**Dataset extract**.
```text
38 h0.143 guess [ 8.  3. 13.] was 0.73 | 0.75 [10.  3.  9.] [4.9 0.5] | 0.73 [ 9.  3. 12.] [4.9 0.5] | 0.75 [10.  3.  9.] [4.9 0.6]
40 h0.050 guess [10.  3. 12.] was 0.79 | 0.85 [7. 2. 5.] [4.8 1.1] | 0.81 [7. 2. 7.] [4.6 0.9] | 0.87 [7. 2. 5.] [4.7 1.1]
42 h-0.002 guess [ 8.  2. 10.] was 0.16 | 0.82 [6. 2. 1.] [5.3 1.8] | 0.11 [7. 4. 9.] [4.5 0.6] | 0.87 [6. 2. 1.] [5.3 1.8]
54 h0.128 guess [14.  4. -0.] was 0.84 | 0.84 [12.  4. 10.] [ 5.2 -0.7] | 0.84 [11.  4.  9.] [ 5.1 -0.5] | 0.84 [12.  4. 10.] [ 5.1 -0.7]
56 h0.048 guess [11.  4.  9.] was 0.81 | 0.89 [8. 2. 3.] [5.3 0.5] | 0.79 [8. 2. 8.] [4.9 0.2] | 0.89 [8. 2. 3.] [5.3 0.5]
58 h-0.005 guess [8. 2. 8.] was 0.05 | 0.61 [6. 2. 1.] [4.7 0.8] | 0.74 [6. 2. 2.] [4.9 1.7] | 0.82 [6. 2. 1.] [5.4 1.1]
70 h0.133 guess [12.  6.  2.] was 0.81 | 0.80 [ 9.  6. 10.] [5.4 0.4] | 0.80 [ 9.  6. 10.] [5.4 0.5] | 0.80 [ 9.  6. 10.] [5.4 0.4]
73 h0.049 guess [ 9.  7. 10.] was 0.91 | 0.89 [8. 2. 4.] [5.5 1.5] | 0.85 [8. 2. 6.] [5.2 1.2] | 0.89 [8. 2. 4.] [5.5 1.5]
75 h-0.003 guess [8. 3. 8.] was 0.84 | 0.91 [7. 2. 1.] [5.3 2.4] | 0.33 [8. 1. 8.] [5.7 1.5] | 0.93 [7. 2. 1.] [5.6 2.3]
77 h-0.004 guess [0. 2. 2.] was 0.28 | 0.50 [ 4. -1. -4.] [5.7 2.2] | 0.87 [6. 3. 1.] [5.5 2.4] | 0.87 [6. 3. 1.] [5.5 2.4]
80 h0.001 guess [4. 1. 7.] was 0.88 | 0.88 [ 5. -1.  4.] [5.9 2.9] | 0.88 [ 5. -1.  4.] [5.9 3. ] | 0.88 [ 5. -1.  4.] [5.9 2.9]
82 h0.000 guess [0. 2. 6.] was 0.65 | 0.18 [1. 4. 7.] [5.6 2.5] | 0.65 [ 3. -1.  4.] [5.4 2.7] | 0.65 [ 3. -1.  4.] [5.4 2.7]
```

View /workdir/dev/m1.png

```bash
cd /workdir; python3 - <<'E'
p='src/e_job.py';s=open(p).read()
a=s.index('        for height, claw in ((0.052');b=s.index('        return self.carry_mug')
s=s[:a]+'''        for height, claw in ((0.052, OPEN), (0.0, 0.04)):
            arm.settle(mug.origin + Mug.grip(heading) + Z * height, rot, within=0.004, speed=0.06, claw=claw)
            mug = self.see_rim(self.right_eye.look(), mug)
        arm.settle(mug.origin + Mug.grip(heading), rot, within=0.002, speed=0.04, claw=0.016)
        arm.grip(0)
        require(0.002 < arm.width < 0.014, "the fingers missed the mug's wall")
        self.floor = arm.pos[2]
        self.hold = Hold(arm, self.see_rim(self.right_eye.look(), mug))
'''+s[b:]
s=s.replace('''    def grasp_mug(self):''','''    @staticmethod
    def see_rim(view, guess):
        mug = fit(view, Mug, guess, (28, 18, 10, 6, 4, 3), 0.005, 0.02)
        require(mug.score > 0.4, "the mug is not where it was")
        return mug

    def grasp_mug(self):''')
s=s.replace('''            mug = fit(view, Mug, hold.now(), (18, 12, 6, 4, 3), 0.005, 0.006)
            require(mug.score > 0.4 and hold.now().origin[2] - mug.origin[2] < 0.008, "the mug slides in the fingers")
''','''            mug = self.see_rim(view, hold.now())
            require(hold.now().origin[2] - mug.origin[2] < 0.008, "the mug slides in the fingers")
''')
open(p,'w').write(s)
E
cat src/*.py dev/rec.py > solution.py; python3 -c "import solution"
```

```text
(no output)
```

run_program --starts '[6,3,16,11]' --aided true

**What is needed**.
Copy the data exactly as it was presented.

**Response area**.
```text
38 h0.143 guess [ 8.  3. 13.] was 0.73 | 0.75 [10.  3.  9.] [4.9 0.5] | 0.73 [ 9.  3. 12.] [4.9 0.5] | 0.75 [10.  3.  9.] [4.9 0.6]
40 h0.050 guess [10.  3. 12.] was 0.79 | 0.85 [7. 2. 5.] [4.8 1.1] | 0.81 [7. 2. 7.] [4.6 0.9] | 0.87 [7. 2. 5.] [4.7 1.1]
42 h-0.002 guess [ 8.  2. 10.] was 0.16 | 0.82 [6. 2. 1.] [5.3 1.8] | 0.11 [7. 4. 9.] [4.5 0.6] | 0.87 [6. 2. 1.] [5.3 1.8]
54 h0.128 guess [14.  4. -0.] was 0.84 | 0.84 [12.  4. 10.] [ 5.2 -0.7] | 0.84 [11.  4.  9.] [ 5.1 -0.5] | 0.84 [12.  4. 10.] [ 5.1 -0.7]
56 h0.048 guess [11.  4.  9.] was 0.81 | 0.89 [8. 2. 3.] [5.3 0.5] | 0.79 [8. 2. 8.] [4.9 0.2] | 0.89 [8. 2. 3.] [5.3 0.5]
58 h-0.005 guess [8. 2. 8.] was 0.05 | 0.61 [6. 2. 1.] [4.7 0.8] | 0.74 [6. 2. 2.] [4.9 1.7] | 0.82 [6. 2. 1.] [5.4 1.1]
70 h0.133 guess [12.  6.  2.] was 0.81 | 0.80 [ 9.  6. 10.] [5.4 0.4] | 0.80 [ 9.  6. 10.] [5.4 0.5] | 0.80 [ 9.  6. 10.] [5.4 0.4]
73 h0.049 guess [ 9.  7. 10.] was 0.91 | 0.89 [8. 2. 4.] [5.5 1.5] | 0.85 [8. 2. 6.] [5.2 1.2] | 0.89 [8. 2. 4.] [5.5 1.5]
75 h-0.003 guess [8. 3. 8.] was 0.84 | 0.91 [7. 2. 1.] [5.3 2.4] | 0.33 [8. 1. 8.] [5.7 1.5] | 0.93 [7. 2. 1.] [5.6 2.3]
77 h-0.004 guess [0. 2. 2.] was 0.28 | 0.50 [ 4. -1. -4.] [5.7 2.2] | 0.87 [6. 3. 1.] [5.5 2.4] | 0.87 [6. 3. 1.] [5.5 2.4]
80 h0.001 guess [4. 1. 7.] was 0.88 | 0.88 [ 5. -1.  4.] [5.9 2.9] | 0.88 [ 5. -1.  4.] [5.9 3. ] | 0.88 [ 5. -1.  4.] [5.9 2.9]
82 h0.000 guess [0. 2. 6.] was 0.65 | 0.18 [1. 4. 7.] [5.6 2.5] | 0.65 [ 3. -1.  4.] [5.4 2.7] | 0.65 [ 3. -1.  4.] [5.4 2.7]
```

View /workdir/dev/m1.png

```bash
cd /workdir; python3 - <<'E'
p='src/e_job.py';s=open(p).read()
a=s.index('        for height, claw in ((0.052');b=s.index('        return self.carry_mug')
s=s[:a]+'''        for height, claw in ((0.052, OPEN), (0.0, 0.04)):
            arm.settle(mug.origin + Mug.grip(heading) + Z * height, rot, within=0.004, speed=0.06, claw=claw)
            mug = self.see_rim(self.right_eye.look(), mug)
        arm.settle(mug.origin + Mug.grip(heading), rot, within=0.002, speed=0.04, claw=0.016)
        arm.grip(0)
        require(0.002 < arm.width < 0.014, "the fingers missed the mug's wall")
        self.floor = arm.pos[2]
        self.hold = Hold(arm, self.see_rim(self.right_eye.look(), mug))
'''+s[b:]
s=s.replace('''    def grasp_mug(self):''','''    @staticmethod
    def see_rim(view, guess):
        mug = fit(view, Mug, guess, (28, 18, 10, 6, 4, 3), 0.005, 0.02)
        require(mug.score > 0.4, "the mug is not where it was")
        return mug

    def grasp_mug(self):''')
s=s.replace('''            mug = fit(view, Mug, hold.now(), (18, 12, 6, 4, 3), 0.005, 0.006)
            require(mug.score > 0.4 and hold.now().origin[2] - mug.origin[2] < 0.008, "the mug slides in the fingers")
''','''            mug = self.see_rim(view, hold.now())
            require(hold.now().origin[2] - mug.origin[2] < 0.008, "the mug slides in the fingers")
''')
open(p,'w').write(s)
E
cat src/*.py dev/rec.py > solution.py; python3 -c "import solution"
```

```text
(no output)
```

run_program --starts '[6,3,16,11]' --aided true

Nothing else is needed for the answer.